The Mary Ward Legal Centre in Holborn, Central London, is typical of how the legal aid shake-up is unwittingly hitting some of those most deserving of legal help. The centre provides pro bono legal services to more than 1,000 of London’s needy a year, including debt counselling. Its pro bono unit is faced with imminent closure, with a six-month respite until October to give it one last chance to raise the funds it needs to keep going.
The centre helps hundreds of people a year who cannot afford legal advice but have ended up needing it. They are cases, according to Lee Callaghan, a City lawyer who is one of the volunteer legal advisers, that Citizens Advice Bureaux would struggle to pursue, but are not high-profile enough to get any attention normally. “Yet,” he says, “they are everyday tales of anguish and torment on a human scale that affects people we all know.”
Take the case of the person landed with an electricity bill for £2,500 that arrived out of the blue — an incorrect assessment — that carries the threat of being cut off if not paid. The bill results from the fraud of one of the thousands of “energy switch” agents who operate by banging on a door and persuading the person to switch suppliers or forges his or her signature.
Or the case of a water bill that arrived from Thames Water for £2,000 even though the tenant had rented the same flat for nearly 50 years and had never before been presented with a bill. The landlord was refusing to pay it as required under the terms of the tenant’s protected tenancy. Or the case of the elderly lady talked into installing a loft which, when fitted, was so small and badly constructed that it was a death trap to get into and then persuaded to take out a loan to pay for it at an annual interest rate of 28 per cent.
Now, the free help for these cases and up to 1,000 similar ones a year that are handled by the centre is at risk.

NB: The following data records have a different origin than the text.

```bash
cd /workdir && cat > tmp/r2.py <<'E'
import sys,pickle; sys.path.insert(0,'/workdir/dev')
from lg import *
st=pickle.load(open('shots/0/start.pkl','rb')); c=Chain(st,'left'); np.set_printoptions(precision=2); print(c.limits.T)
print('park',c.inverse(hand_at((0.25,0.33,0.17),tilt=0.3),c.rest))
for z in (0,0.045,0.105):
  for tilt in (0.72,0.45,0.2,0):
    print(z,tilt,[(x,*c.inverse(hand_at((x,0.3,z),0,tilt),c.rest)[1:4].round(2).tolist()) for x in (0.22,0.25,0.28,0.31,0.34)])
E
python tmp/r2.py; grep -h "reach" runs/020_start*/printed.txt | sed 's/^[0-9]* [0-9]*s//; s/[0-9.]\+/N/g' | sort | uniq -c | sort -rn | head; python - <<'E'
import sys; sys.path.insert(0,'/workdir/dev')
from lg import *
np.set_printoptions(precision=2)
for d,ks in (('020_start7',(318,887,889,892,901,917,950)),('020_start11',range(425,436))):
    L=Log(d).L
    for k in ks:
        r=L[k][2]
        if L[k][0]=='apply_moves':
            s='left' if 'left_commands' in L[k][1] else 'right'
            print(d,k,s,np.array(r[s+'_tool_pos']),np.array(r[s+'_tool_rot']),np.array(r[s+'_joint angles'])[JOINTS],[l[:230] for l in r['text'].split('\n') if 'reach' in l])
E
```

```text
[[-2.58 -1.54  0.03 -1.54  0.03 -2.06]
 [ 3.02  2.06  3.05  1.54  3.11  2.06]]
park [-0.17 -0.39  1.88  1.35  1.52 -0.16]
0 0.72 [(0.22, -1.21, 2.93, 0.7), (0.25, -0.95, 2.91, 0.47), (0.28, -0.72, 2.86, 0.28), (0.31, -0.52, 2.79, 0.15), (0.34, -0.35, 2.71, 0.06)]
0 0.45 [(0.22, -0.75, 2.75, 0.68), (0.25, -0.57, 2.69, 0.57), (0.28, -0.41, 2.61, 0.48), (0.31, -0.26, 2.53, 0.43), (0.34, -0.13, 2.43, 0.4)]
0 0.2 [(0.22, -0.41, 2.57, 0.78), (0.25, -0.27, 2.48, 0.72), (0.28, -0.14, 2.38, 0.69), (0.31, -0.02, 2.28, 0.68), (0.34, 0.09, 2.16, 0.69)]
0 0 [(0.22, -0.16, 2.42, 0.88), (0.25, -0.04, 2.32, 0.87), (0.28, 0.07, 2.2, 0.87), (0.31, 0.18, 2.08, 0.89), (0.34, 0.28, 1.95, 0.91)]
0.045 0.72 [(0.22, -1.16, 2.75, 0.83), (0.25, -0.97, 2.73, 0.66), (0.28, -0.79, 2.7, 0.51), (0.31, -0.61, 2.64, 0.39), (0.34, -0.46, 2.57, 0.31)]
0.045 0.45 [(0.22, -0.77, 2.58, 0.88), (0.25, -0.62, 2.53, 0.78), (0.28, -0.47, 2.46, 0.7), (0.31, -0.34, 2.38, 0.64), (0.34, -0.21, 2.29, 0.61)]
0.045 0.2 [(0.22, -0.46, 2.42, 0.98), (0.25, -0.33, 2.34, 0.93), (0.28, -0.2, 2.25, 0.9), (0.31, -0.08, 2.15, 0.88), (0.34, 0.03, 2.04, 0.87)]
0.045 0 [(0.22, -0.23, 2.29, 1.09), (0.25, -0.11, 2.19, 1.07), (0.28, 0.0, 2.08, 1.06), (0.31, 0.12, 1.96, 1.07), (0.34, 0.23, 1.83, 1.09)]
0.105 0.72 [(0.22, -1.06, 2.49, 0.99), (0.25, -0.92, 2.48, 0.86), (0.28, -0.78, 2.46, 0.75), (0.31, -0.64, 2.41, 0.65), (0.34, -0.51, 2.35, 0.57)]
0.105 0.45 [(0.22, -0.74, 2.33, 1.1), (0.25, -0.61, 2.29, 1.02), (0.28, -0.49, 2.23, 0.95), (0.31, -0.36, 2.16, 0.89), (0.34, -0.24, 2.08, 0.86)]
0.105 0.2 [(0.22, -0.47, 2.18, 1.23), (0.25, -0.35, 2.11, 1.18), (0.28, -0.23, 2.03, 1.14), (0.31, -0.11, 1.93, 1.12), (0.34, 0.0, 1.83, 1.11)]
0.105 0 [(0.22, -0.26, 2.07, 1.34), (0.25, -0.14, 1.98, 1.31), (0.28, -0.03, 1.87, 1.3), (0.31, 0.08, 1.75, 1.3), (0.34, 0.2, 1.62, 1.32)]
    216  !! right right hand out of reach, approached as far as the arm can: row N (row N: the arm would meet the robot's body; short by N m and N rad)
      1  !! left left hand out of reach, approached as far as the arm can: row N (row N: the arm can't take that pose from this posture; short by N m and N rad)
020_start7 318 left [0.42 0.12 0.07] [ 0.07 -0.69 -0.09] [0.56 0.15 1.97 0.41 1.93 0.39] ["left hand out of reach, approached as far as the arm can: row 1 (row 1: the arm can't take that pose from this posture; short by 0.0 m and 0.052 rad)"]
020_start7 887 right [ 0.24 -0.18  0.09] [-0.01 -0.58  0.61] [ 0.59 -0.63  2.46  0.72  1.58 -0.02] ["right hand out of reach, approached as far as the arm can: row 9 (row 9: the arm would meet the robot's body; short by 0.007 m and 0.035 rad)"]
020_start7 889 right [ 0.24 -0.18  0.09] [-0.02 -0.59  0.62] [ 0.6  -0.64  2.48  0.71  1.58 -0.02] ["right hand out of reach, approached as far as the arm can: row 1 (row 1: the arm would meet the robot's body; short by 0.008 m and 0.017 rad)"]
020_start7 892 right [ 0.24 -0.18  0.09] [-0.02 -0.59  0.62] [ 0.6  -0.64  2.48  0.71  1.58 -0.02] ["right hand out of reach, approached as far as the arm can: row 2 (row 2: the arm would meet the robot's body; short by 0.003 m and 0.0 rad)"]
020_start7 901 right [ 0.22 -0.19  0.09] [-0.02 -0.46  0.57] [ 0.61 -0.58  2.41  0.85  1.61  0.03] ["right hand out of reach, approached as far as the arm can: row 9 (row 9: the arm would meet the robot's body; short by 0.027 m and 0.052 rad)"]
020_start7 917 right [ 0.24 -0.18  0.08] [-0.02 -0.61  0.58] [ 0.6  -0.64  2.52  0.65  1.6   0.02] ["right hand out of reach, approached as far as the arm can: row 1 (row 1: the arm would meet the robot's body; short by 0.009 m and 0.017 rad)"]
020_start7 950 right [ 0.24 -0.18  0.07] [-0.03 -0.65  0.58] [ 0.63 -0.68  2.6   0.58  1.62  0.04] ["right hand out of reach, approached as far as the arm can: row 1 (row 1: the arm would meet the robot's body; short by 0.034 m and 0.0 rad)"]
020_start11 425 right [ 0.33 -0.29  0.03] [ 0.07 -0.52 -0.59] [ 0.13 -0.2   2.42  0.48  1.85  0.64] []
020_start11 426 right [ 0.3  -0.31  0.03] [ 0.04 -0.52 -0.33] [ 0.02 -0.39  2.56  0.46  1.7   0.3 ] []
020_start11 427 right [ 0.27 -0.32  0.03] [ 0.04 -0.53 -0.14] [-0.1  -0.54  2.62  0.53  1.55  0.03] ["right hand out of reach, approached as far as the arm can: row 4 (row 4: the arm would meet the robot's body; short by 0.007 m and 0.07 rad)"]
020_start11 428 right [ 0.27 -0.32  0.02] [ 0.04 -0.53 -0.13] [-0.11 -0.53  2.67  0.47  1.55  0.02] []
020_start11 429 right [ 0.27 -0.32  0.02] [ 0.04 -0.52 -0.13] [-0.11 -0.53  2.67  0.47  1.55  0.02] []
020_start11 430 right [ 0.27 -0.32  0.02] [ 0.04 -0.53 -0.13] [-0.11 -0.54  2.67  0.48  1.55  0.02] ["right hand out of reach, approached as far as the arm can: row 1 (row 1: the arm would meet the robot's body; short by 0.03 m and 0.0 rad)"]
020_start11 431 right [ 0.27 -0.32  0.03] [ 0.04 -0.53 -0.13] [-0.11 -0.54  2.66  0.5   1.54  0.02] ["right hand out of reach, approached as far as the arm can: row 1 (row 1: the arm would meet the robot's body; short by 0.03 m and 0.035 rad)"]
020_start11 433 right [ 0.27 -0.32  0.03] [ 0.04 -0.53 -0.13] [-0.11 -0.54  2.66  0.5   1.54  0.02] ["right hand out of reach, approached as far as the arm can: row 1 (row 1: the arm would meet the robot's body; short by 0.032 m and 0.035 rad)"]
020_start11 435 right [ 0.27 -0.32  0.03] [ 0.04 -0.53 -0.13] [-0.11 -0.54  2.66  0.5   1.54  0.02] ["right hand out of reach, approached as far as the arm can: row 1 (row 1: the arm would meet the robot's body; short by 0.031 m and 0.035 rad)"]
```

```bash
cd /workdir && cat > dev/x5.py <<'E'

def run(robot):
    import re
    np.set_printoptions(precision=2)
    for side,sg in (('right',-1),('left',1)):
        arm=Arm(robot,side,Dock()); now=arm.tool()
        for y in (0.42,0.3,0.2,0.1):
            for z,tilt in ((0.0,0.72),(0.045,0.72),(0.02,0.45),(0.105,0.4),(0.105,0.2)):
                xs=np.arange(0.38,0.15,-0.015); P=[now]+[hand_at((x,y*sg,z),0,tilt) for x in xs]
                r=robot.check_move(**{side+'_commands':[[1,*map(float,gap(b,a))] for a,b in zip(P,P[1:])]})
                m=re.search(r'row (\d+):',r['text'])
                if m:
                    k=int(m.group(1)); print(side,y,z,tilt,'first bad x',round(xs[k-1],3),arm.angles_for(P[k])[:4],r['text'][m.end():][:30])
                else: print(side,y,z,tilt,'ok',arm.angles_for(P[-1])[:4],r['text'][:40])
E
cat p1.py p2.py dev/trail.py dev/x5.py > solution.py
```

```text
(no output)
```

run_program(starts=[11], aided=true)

The centre was established more than 100 years ago as the Poor Man’s Lawyer Service, a precursor to the postwar legal aid scheme. Mary Ward was a Victorian novelist (pen name Mrs Humphry Ward) who founded the Mary Ward Settlement to provide cultural and educational opportunities for the poor. She was instrumental in setting up Somerville College, the first women’s college at Oxford, and also introduced the first school for physically handicapped children and the play centre movement to England.
The centre is still a leading adult education institution, while its legal counterpart helps 5,000 people a year (more than half are ineligible for legal aid) including the 1,000 handled by the pro bono unit.
Changes to legal aid mean that new funding contracts for law centres such as Mary Ward are putting budgets under pressure: many more clients are being helped on more limited funds and so there is no spare cash for the pro bono unit.
Last week Pip Salvador-Jones, the director, wrote to all 60 volunteer pro-bono lawyers — from law firms of all sizes including many of the big City firms, as well as chambers and companies — notifying them of the closure.
The letter, says Callaghan, whose day job is as a senior corporate lawyer with Aviva plc, came as a shock. “The people I’ve seen over the past 18 years are often at their most vulnerable and desperate, be it from vengeful wives or husbands, service providers such as utility companies acting unreasonably or employers or contractors acting unfairly. They are people with no funds to pay for lawyers, might be facing unemployment or a claim from a company they have no idea how to defend or have entered a contract and things have gone badly and seriously wrong. The closure is an unintended consequence of the legal aid change — but a serious and deep-seated one nonetheless.”
The director told volunteers that because the legal aid caseworkers are working with reduced funds, the centre is having to prioritise simple, short matters and turn away people with complex legal problems. Meanwhile, office staff “are struggling to cope with increased Legal Services Commission bureaucracy and increased administrative duties associated with higher volumes of casework and clients”.
The centre uses £80,000 of its own income a year including its legal aid income to run its pro bono service and provide the high-quality services the public deserve and need. But now, he added, “we just cannot afford to subsidise it”.
The centre faces a tall order: raise £100,000 to allow the pro bono unit to re-open in October and £500,000 to secure its future. Callaghan says: “If a society is really to be judged on how it treats its most vulnerable, then everyone should take notice about what’s happening — and try to help.”